An International Monetary Fund (IMF) study has backed the adoption of a controversial global minimum tax rate for multinational companies.

The proposal recommends the scrapping of the digital services taxes levied on tech giants such as Google, Facebook and Amazon.

The adoption of the tax proposal is set to put Kenya on a fresh collision course with the IMF and rich countries like the United States (US).

Kenya in 2021 withheld backing US President Joe Biden’s push for the global minimum rate of tax on multinational companies as the deal would stop it from collecting taxes from tech giants such as Google, Facebook and Amazon, argued Kenya.

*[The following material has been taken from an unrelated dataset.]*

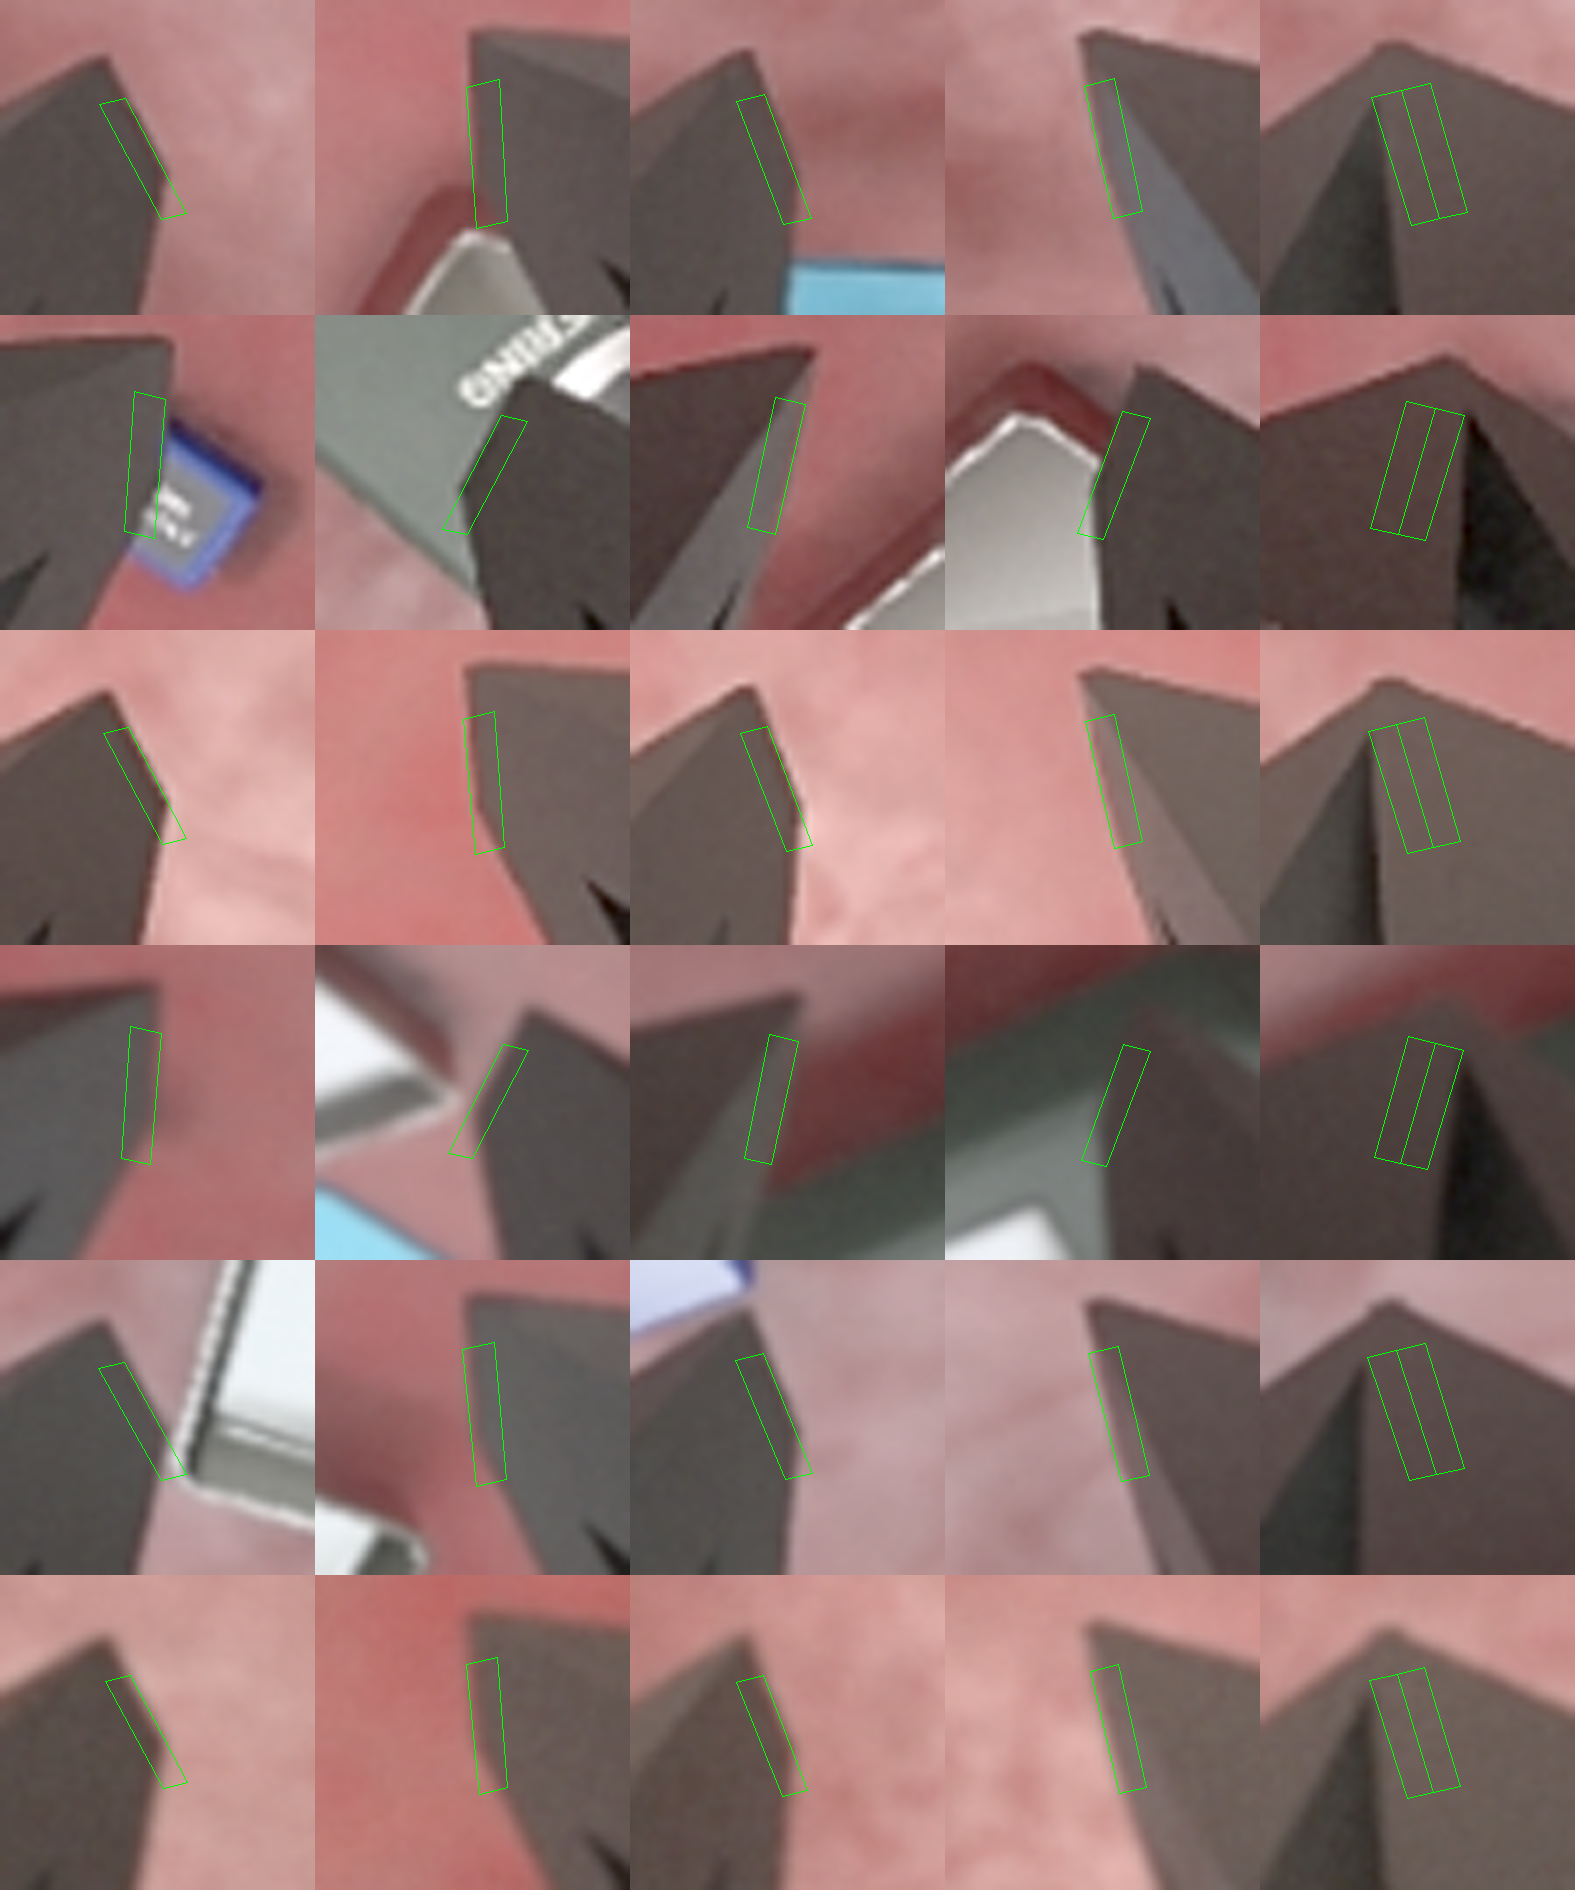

The Paris-based Organisation for Economic Cooperation and Development (OECD), has been leading the push for the overhaul of the global taxation rules in favour of the minimum tax plan and has already got consensus from 136 countries with an implementation target of next year.

The Kenya Revenue Authority (KRA) had earlier confirmed that Kenya was uncomfortable with clauses in the agreement that will force it to drop the country’s digital services tax of 1.5 per cent of sales.

KRA reckons the tax, which came into effect at the start of January 2021 could generate up to Sh13.9 billion in revenue over the next three years.

The tax, which is levied on the sale of e-books, movies, music, games and other digital content, also applies to foreign companies.

“Members who join... are obliged to withdraw their unilateral measures such as digital services tax and similar measures imposed on non-resident companies, which do not have a physical presence in the market jurisdiction,” said KRA earlier. 

IMF in the new staff paper released recently and seen by The Standard, however, says the new global tax plan is timely.

“This paper concludes that the agreement makes the international tax system more robust to tax spillovers, better equipped to address digitalisation, and modestly raises global tax revenues,” said the IMF paper.

IMF staff argue in the study, the proposed new regime of allocating profits by place of final destination under the global plan “not only addresses tax competition and profit shifting but also shifts taxing rights, which traditionally have been assigned to jurisdictions where multinationals have a physical presence.”

“The concurrent removal of DSTs (digital services tax) is well in line with IMF, which argued that the digital economy cannot be meaningfully ring-fenced,” says the IMF.The study was prepared by IMF staff and presented to the IMF Executive Board in an informal session on January 20, according to the IMF. 

The policy paper has, however, not been adopted by the IMF as yet.“The views expressed in this paper are those of the IMF staff and do not necessarily represent the views of the IMF’s Executive Board,” said the Washington-based lender in a note accompanying the study.

The Fund’s management and board last year backed Kenya’s access to $433 million (Sh53.69 billion), bringing the total IMF support so far in a 38-month financing facility to $1.548 billion (Sh188.2 billion) under the Extended Fund Facility (EFF) and Extended Credit Facility (ECF). 

Kenya is angling for fresh IMF financial support, Central Bank of Kenya Governor Patrick Njoroge revealed recently.